- Country: Ivory Coast
- Established: 2011
- Capital: Gagnoa

Area
- • Total: 15,700 km^{2} (6,100 sq mi)

Population (2021)
- • Total: 2,088,440
- • Density: 133/km^{2} (345/sq mi)
- ISO 3166 code: CI-GD
- HDI (2022): 0.551 medium · 6th of 14

= Gôh-Djiboua District =

District of Ivory Coast

Gôh-Djiboua District (District du Gôh-Djiboua) is one of fourteen administrative districts of Ivory Coast. The district is located in the southwest corner of the country. The capital of the district is Gagnoa.

==Creation==
Gôh-Djiboua District was created in a 2011 administrative reorganisation of the subdivisions of Ivory Coast. The territory of the district was composed by merging the former regions of Sud-Bandama (except the department of Fresco) and Fromager.
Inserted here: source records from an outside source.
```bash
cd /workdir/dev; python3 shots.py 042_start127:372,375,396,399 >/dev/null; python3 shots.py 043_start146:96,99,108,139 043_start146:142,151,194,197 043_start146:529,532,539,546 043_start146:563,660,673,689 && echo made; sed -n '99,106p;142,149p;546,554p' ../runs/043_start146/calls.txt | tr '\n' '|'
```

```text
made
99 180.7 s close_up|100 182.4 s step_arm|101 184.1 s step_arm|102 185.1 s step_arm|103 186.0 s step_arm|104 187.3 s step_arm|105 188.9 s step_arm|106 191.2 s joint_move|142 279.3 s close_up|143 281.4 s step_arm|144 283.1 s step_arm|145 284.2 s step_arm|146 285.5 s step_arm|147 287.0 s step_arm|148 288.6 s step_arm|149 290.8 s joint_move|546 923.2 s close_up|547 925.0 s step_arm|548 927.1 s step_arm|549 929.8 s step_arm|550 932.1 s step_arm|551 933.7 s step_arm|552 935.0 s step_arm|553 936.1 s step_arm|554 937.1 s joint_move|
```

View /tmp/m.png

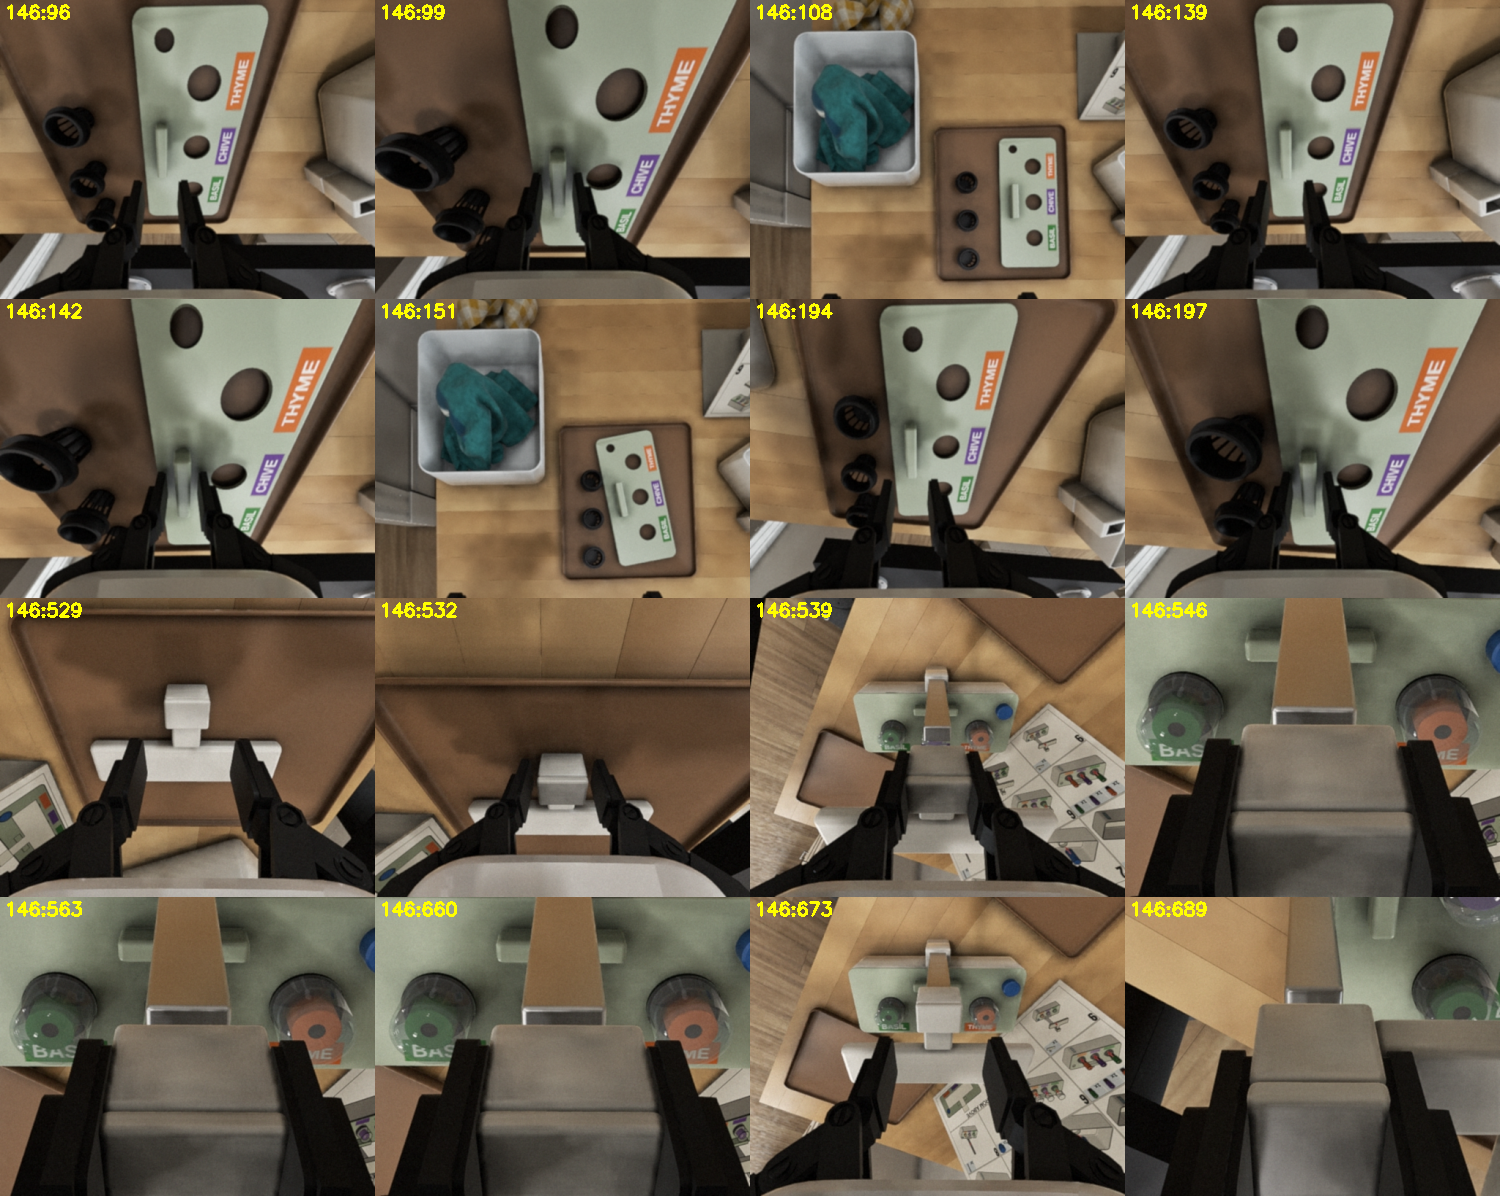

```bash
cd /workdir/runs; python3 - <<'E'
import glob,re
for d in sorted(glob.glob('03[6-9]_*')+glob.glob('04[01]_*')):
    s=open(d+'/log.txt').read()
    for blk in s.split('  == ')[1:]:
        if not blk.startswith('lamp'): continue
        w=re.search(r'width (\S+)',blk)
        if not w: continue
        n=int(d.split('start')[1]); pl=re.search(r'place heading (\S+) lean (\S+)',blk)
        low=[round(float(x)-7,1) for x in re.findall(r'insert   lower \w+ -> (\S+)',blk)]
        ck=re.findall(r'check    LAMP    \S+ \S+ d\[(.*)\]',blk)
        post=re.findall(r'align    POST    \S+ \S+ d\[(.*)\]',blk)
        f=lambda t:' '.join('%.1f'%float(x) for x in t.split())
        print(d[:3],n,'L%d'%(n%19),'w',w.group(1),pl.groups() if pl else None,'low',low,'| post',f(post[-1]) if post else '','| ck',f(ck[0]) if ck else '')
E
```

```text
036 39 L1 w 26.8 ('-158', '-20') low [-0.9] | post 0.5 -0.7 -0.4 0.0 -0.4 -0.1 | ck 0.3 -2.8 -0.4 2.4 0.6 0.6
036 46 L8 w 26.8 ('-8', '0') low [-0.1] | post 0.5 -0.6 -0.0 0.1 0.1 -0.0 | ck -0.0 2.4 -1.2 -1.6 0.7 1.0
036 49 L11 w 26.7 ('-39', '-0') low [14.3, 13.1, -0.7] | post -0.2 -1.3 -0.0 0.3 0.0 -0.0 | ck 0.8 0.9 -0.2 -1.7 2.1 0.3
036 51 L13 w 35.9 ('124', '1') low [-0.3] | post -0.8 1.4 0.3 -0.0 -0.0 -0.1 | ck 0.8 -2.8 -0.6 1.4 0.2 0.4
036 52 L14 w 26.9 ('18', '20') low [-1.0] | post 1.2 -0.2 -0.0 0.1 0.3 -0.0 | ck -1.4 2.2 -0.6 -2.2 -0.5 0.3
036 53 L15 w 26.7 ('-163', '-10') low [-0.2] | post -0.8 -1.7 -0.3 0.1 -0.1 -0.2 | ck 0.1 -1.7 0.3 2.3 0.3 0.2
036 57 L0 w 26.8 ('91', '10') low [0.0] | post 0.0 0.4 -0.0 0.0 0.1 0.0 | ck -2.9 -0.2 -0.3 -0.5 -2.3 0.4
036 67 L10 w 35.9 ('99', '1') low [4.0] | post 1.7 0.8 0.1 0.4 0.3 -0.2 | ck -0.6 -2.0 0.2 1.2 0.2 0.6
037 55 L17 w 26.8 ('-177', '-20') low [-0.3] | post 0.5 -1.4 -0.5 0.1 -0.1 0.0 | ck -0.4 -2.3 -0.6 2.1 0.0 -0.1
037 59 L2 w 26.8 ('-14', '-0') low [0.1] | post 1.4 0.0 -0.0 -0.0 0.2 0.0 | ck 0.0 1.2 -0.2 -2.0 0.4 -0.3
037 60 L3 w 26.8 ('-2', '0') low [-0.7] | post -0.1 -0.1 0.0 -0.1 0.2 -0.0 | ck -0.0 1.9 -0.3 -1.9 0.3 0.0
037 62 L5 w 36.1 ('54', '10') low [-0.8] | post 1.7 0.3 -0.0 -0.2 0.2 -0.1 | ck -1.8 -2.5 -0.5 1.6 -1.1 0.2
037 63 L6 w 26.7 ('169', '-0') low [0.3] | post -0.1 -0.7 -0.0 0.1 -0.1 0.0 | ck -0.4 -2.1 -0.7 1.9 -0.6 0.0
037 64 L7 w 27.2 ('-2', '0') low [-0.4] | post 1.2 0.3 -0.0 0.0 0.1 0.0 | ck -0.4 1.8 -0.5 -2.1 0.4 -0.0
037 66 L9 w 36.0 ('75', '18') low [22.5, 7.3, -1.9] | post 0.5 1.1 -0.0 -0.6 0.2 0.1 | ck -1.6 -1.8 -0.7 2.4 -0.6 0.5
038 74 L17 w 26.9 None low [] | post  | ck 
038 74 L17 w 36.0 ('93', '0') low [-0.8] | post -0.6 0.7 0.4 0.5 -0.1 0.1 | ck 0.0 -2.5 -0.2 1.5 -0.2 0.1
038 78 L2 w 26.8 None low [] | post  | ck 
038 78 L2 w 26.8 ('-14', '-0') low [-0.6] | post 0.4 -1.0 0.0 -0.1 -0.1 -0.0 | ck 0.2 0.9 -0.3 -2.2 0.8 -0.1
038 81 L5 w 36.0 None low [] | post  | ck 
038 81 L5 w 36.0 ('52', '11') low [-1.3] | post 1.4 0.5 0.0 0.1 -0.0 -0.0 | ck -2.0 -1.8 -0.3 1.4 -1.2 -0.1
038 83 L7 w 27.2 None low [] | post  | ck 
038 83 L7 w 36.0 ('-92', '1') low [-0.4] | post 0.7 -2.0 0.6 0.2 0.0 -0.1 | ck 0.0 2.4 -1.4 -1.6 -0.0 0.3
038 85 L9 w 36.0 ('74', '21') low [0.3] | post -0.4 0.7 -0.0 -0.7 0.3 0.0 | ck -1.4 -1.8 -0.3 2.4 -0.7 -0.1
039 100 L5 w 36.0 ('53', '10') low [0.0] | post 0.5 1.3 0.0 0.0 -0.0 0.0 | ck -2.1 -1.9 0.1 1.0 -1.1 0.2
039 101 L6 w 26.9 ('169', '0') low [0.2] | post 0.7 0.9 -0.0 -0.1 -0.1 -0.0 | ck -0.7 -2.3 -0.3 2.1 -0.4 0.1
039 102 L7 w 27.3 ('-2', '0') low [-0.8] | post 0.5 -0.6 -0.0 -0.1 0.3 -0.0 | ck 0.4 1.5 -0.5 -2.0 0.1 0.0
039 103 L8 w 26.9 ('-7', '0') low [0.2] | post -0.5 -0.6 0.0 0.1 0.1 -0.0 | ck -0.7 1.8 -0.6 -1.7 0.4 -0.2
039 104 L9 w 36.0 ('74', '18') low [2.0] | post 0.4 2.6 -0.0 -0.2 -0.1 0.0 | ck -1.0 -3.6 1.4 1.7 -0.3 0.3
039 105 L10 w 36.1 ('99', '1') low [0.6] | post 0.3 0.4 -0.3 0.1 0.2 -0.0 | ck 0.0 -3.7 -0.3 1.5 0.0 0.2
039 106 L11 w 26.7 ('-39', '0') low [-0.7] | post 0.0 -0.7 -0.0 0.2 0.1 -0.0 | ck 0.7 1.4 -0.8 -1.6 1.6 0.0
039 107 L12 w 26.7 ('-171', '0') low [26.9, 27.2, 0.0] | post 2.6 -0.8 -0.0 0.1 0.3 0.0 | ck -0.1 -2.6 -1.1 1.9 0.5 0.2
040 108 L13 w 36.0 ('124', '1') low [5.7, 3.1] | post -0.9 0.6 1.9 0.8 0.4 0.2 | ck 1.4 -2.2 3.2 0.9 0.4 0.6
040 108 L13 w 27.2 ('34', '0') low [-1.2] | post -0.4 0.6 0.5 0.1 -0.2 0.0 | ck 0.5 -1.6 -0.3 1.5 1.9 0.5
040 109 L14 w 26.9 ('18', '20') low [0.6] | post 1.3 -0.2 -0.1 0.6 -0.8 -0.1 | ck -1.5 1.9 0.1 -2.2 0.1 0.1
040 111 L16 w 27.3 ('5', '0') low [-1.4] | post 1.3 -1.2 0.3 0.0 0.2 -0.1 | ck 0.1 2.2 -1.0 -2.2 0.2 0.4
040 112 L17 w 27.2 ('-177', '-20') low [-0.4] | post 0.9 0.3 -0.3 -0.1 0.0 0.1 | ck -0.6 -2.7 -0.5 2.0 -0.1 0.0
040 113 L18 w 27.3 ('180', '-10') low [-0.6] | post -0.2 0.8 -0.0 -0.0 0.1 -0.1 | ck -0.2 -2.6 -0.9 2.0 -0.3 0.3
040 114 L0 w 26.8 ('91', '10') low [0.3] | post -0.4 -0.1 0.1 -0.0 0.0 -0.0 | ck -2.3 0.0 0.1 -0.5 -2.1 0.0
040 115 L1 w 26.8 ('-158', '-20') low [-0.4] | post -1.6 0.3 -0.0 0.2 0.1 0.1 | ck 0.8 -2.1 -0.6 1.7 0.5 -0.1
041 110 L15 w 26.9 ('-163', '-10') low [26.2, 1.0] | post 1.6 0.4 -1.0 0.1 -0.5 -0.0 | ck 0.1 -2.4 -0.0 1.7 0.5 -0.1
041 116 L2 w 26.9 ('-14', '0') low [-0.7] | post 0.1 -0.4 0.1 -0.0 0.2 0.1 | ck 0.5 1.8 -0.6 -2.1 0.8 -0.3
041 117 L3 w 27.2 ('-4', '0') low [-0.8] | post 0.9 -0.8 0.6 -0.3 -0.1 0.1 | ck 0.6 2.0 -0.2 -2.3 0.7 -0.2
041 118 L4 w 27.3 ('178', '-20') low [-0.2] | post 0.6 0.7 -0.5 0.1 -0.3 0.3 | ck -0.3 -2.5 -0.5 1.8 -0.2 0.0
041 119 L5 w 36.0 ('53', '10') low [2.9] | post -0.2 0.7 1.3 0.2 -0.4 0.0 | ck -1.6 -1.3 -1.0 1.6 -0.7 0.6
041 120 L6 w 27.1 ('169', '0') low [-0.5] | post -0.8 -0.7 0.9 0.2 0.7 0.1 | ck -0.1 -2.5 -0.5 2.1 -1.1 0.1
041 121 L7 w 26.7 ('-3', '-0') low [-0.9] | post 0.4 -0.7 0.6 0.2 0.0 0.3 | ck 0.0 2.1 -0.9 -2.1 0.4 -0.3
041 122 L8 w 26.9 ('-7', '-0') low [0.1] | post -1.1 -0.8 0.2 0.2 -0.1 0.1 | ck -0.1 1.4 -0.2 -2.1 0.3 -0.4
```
==Administrative divisions==
Gôh-Djiboua District is currently subdivided into two regions and the following departments:
- Gôh Region (formerly Fromager Region) (region seat also in Gagnoa)
  - Gagnoa Department
  - Oumé Department
- Lôh-Djiboua Region (formerly Sud-Bandama Region) (region seat in Divo)
  - Divo Department
  - Lakota Department
  - Guitry Department

==Population==
According to the 2021 census, Gôh-Djiboua District has a population of 2,088,440.

=== Religion ===

Gôh-Djiboua has a religiously diverse population. According to the 2021 census, Christianity is the plurality religion in the district (45.1%), followed closely by Islam (43.9%) and those with no religion (7.6%). A smaller share of residents adhere to traditional religions or other faiths.